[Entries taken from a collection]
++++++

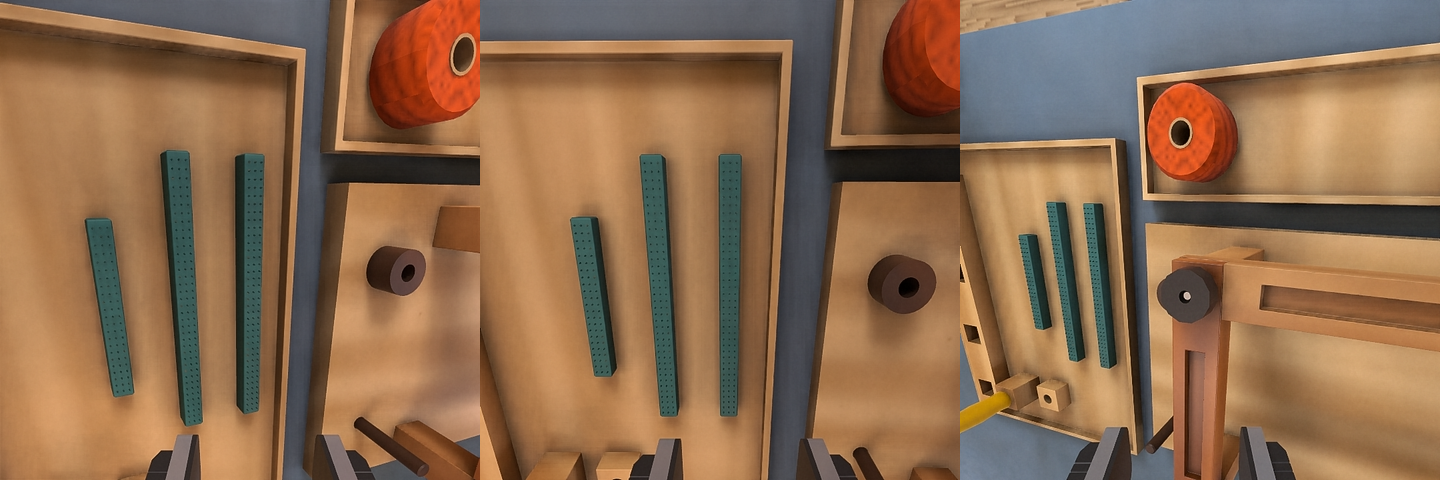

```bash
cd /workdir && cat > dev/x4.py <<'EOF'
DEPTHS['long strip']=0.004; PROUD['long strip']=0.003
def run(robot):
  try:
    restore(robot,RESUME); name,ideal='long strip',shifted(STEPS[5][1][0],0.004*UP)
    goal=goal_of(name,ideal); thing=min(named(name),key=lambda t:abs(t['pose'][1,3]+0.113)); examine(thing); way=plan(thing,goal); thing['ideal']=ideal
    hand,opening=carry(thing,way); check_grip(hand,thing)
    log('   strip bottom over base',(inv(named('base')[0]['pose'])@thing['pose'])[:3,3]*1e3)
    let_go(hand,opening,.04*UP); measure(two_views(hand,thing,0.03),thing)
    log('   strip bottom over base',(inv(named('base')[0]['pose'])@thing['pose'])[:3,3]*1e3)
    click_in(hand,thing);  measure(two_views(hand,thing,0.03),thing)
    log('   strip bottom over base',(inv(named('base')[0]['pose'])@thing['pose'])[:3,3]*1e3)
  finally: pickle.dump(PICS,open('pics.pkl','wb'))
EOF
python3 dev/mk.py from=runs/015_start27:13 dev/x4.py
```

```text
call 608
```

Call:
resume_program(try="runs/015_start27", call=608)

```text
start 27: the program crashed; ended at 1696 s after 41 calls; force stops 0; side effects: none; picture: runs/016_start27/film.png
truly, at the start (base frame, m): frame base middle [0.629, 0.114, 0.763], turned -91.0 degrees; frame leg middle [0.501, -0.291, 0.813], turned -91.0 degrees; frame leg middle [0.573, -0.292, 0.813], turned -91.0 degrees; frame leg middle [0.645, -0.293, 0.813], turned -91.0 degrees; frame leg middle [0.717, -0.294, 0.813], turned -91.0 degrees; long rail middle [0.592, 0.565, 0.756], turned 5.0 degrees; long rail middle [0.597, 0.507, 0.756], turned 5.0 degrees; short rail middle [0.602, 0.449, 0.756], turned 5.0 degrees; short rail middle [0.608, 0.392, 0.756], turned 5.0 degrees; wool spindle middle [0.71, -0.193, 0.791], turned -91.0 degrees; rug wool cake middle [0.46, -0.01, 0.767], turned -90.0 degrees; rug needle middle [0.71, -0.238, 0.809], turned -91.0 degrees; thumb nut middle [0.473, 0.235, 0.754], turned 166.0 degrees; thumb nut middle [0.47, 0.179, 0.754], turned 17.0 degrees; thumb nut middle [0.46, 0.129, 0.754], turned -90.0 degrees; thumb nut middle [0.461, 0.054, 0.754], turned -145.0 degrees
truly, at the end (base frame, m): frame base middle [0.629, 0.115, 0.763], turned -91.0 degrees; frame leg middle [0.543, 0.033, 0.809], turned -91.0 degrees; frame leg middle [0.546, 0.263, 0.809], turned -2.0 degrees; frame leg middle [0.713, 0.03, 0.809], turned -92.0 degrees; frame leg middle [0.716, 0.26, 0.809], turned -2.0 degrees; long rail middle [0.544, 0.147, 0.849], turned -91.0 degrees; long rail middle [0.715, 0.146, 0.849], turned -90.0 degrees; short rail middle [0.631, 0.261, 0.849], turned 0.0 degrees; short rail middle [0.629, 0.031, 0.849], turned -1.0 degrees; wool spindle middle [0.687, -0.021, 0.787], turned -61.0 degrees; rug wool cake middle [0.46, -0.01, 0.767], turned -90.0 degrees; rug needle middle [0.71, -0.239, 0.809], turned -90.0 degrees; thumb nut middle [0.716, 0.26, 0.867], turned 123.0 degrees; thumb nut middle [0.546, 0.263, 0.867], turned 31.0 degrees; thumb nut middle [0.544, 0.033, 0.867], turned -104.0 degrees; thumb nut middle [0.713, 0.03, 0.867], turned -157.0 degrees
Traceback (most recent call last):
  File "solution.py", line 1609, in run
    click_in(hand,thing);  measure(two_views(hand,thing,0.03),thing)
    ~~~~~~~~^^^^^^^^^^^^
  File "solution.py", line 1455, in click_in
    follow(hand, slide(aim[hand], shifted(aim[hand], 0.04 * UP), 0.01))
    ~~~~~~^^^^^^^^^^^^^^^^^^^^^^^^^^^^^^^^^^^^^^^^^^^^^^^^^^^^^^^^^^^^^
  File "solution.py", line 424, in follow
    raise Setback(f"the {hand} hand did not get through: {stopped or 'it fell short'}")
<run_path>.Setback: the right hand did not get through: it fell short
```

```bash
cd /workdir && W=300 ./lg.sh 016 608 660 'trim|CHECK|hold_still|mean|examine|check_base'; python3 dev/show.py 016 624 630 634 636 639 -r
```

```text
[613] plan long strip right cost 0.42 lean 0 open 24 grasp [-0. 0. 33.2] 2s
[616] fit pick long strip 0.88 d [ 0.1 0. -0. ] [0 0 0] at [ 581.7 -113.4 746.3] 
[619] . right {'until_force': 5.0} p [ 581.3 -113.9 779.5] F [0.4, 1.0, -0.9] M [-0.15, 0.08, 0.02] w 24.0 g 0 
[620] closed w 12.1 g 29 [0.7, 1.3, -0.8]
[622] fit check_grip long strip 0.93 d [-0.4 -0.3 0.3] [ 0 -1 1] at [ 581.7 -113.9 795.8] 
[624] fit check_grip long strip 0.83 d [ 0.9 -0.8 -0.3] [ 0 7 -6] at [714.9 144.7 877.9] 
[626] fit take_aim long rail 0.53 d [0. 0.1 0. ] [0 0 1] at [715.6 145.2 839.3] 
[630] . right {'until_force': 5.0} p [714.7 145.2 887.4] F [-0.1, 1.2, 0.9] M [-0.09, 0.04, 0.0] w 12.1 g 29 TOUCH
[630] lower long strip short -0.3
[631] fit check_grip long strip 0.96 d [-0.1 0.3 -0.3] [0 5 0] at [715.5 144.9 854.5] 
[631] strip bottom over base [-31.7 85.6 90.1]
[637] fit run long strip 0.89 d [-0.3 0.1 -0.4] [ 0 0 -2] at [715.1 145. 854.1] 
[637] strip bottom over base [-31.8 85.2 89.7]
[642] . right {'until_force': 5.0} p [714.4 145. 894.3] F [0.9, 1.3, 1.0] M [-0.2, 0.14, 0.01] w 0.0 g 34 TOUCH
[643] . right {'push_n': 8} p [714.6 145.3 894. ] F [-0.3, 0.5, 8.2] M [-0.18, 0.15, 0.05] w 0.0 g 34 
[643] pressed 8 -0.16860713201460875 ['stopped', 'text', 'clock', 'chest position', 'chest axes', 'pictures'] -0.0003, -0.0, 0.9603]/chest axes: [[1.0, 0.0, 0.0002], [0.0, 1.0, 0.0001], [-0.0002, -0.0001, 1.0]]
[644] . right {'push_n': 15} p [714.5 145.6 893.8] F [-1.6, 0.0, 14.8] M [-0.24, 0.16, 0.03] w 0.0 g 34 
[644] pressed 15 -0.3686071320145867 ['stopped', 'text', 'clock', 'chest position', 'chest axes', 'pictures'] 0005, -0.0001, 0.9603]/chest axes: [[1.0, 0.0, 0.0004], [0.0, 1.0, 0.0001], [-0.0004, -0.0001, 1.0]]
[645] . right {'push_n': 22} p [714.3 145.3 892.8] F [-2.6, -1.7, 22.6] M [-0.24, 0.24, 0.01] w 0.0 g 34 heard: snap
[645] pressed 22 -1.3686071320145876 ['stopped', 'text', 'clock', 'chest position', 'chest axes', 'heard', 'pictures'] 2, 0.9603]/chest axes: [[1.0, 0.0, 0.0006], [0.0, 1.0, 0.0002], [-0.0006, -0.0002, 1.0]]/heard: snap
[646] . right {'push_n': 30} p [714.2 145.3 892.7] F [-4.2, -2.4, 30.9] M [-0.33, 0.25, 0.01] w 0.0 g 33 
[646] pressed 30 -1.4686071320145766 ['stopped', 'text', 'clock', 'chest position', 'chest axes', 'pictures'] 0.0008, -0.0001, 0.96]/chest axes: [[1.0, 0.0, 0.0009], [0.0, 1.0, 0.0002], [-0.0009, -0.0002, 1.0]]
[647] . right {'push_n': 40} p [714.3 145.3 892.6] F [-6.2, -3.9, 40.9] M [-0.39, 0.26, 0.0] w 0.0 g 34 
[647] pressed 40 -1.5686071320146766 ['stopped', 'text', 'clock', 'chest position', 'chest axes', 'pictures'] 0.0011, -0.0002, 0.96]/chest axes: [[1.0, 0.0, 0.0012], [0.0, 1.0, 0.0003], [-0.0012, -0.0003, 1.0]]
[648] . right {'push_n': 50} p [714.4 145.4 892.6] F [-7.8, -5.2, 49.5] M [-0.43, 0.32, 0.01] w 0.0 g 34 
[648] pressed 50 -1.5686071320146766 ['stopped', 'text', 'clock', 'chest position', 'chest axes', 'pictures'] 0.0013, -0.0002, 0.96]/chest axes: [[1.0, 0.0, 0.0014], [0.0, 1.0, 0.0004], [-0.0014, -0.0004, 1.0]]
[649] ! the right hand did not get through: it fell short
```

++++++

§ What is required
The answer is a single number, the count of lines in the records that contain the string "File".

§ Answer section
3